Mechanism of PCa progression
The progression of PCa is mainly related to two events: metastasis and the development of castration-resistant prostate cancer (CRPC). Although the mechanism of metastasis has been elucidated in various ways and a number of new drugs for CRPC have been approved by the FDA, the development of metastasis and the formation of androgen-independent states remain tough issues to face in the clinic. Proteomic analysis has been used to detect metastasis-related proteins in PCa and showed that 58 proteins are differently expressed in lymph node-metastatic PCa, compared with localized PCa. Six of these protein expression patterns, including the increased expression of e-FABP5, MCCC2, PPA2, Ezrin and SLP2 and the decreased expression of SM22, have a functional relation to PCa progression.27 HoxB3 was found to promote PCa progression by transactivating CDCA3.28
CRPC is the result of the regrowth of PCa cells that have adapted to the hormone-deprived environment of the prostate. Many studies have focussed on CRPC progression and analysed the process from different angles; however, there is no simple answer to this question. Tissue PSAs may activate AR by enhancing the expression of ARA70, resulting in an androgen-refractory PCa.29 In accord with these findings, 5-aza-2′-deoxycytidine, which can effectively inhibit the methylation of the AR promoter, was reported to be an effective agent in the suppression of refractory progressions.30 Changes in miRNA are also involved in the progression of CRPC.

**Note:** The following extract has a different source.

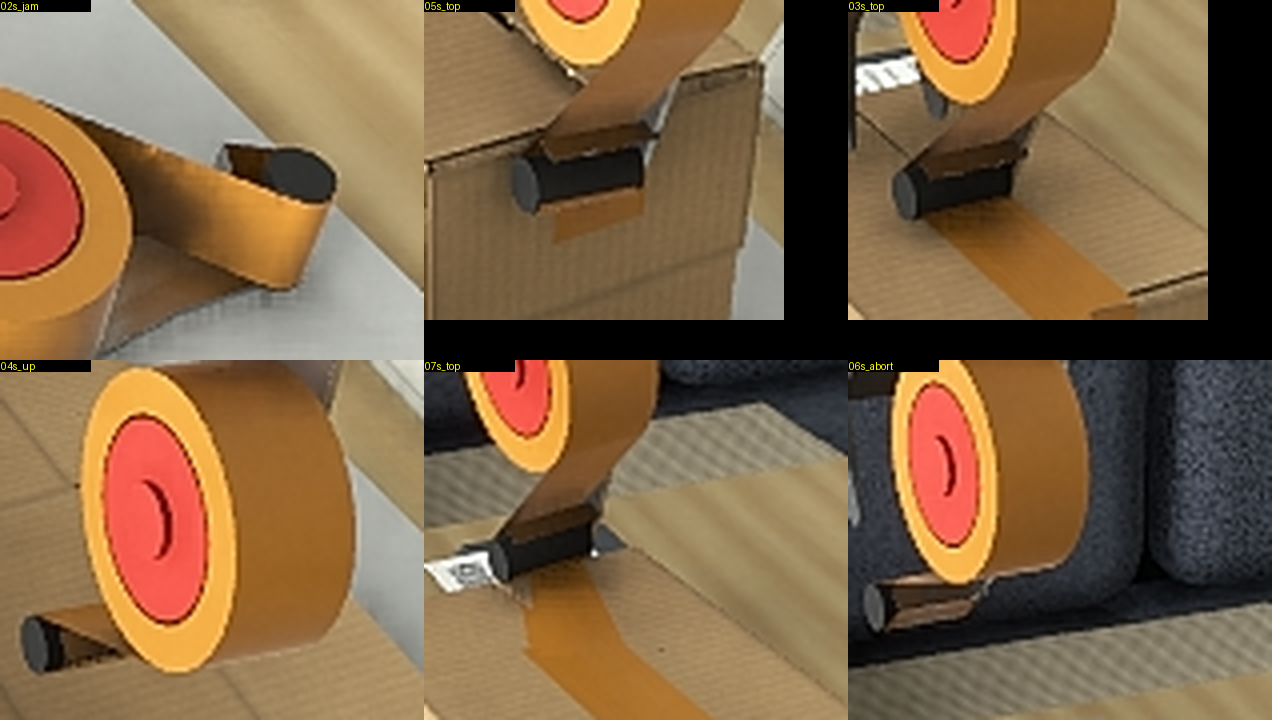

High-throughput Illumina sequencing was applied to find that some miRNAs are upregulated whereas others are downregulated in androgen-independent cell lines; this finding suggests that these miRNAs may be involved in the transition of LNCaP to an androgen-independent phenotype.31 In investigating long, non-coding RNAs, we found a total of 137 long non-coding (nc) RNAs that were consistently upregulated or downregulated in PCa patients. We have confirmed two known lncRNAs and identified three novel long ncRNAs, namely, FR0257520, FR034838332 and PlncRNA-1,33 that are significantly associated with PCa. We postulate that long ncRNAs may have functions beyond transcriptional regulation, as PlncRNA-1 suppression resulted in a decrease of AR mRNA, proteins and AR downstream targets. This result suggests a reciprocal regulation of PlncRNA-1 and AR, revealing PlncRNA-1 as a potential therapeutic target for PCa.
Therapeutic approaches
Several therapeutic explorations aimed at three main aspects have been carried out: personalized therapy based on genetic factors, nanomedicine and traditional Chinese medicine. Future treatment approaches will utilize more specific and more personal treatment. Thalidomide has been tested in phase III trials for treating CRPC without satisfactory results. Some patients have a positive outcome to thalidomide treatment, but others do not respond at all. A possible explanation for the different responses to thalidomide, which we showed experimentally, is that sensitivity to thalidomide is positively correlated with CUL4A expression in a panel of prostate cell lines. CUL4A is a potential drug target of thalidomide, and high CUL4A expression is correlated with the effectiveness of thalidomide.34
In addition, several studies have focussed on biomarkers that can predict responses to docetaxel treatment in PCa. Chemosensitivity to docetaxel in three prostate cell lines has been demonstrated to be enhanced with the knockdown of p21-activated kinase 6. The knockdown of p21-activated kinase 6 expression caused an inhibitory effect on PCa growth and enhanced chemosensitivity to docetaxel.35 In addition, miR-21 was found to be upregulated in docetaxel-resistant cell lines, suggesting that miR-21 contributed to this resistance to docetaxel.36 In the future, these targets may serve as promising therapeutic approaches in sensitizing PCa to docetaxel treatment. Regarding the use of adjuvant therapy for PCa patients, a group of researchers identified two PCa susceptibility variants, rs16901979 and rs7931342, as prognostic predictors for survival after androgen-deprivation therapy. These variants are associated with disease progression, PCa-specific mortality and all-cause mortality. This finding allows for the identification of high-risk patients who might benefit from appropriate adjuvant therapies after radical prostatectomy.37
Led by Xin Gao from the Third Affiliated Hospital of Sun Yat-sen University, investigators have tested nanoparticles intergraded with chemical active substances as promising imaging and therapeutic tools. Docetaxel-loaded oleic acid-coated hydroxyapatite nanoparticles can enhance the apoptosis of androgen-independent PCa cells by activating caspase-2.38 Another nanoparticle intergraded with docetaxel and superparamagnetic iron oxide showed both stable superparamagnetic behaviour and antiproliferative effects in PC3 cell lines.39 Moreover, previous studies have implemented a covalent layer-by-layer particle that is conjugated to a single-chain prostate stem cell antigen antibody and that can realize the targeted delivery to PCa, offering a sustained release pattern in mice.40 Although study of these nanoparticles is still in the preliminary period, these nanoparticles have great potential for imaging and chemotherapy, considering the continuing improvements in nanotechnology.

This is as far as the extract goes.